Two parameters that a breathing status monitor should provide include tidal volume ( V) and respiration rate (RR). Recently, we implemented an optical monitoring approach that tracks chest wall movements directly on a smartphone. In this paper, we explore the use of such noncontact optical monitoring to obtain a volumetric surrogate signal, via analysis of intensity changes in the video channels caused by the chest wall movements during breathing, in order to provide not only average RR but also information about V and to track RR at each time instant (IRR). The algorithm, implemented on an Android smartphone, is used to analyze the video information from the smartphone's camera and provide in real time the chest movement signal from N = 15 healthy volunteers, each breathing at V ranging from 300 mL to 3 L. These measurements are performed separately for each volunteer. Simultaneous recording of volume signals from a spirometer is regarded as reference. A highly linear relationship between peak-to-peak amplitude of the smartphone-acquired chest movement signal and spirometer V is found ( r = 0.951 ±0.042, mean ± SD). After calibration on a subject-by-subject basis, no statistically significant bias is found in terms of V estimation; the 95% limits of agreement are -0.348 to 0.376 L, and the root-mean-square error (RMSE) was 0.182 ±0.107 L. In terms of IRR estimation, a highly linear relation between smartphone estimates and the spirometer reference was found ( r = 0.999 ±0.002).

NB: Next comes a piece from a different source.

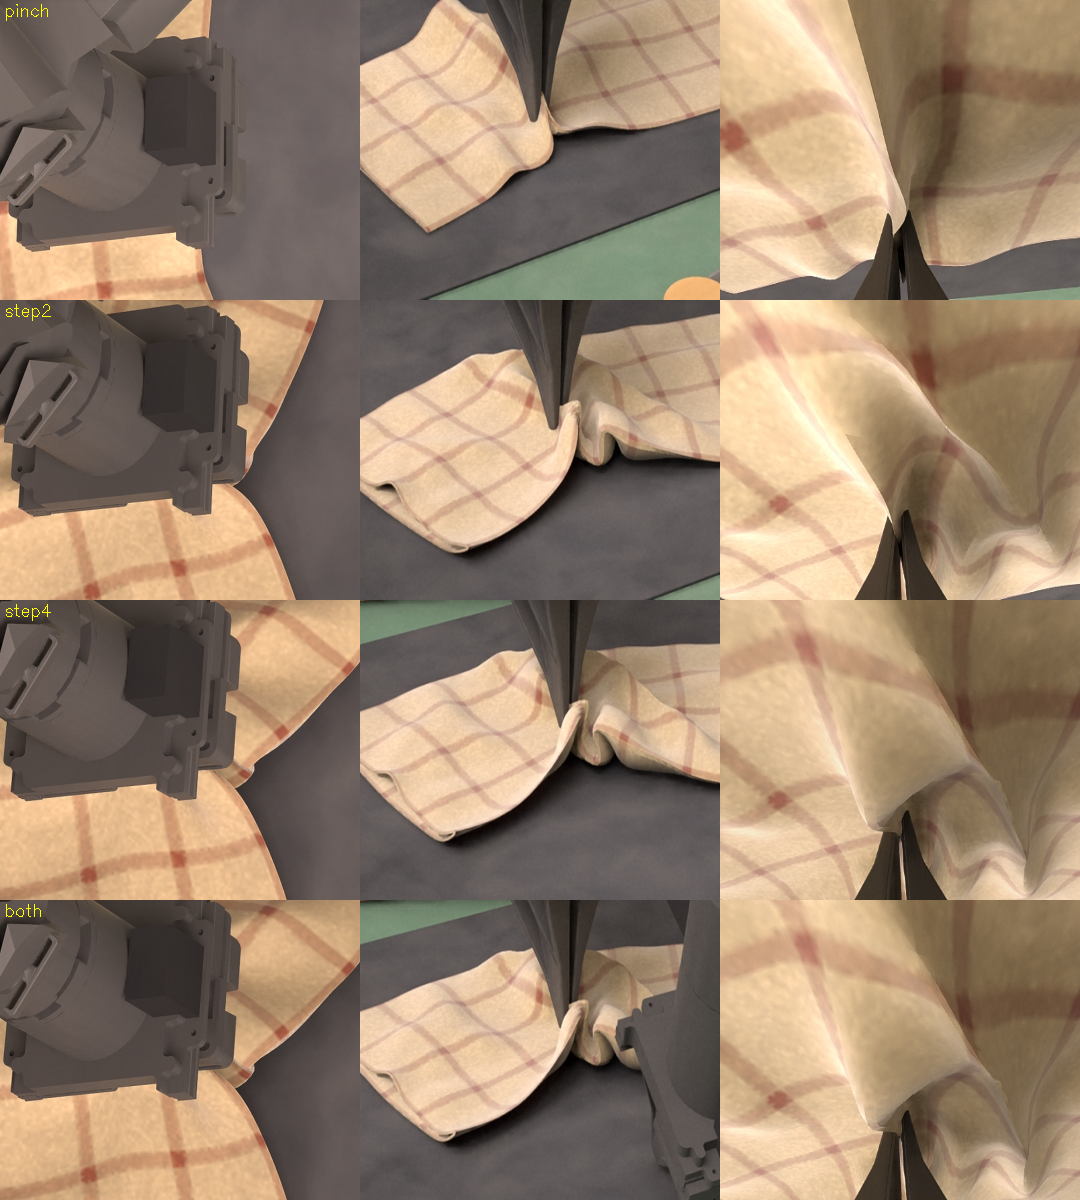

The bias, 95% limits of agreement, and RMSE are -0.024 breaths-per-minute (bpm), -0.850 to 0.802 bpm, and 0.414 ±0.178 bpm, respectively. These promising results show the feasibility of developing an inexpensive and portable breathing monitor, which could provide information about IRR as well as V, when calibrated on an individual basis, using smartphones. Further studies are required to enable practical implementation of the proposed approach.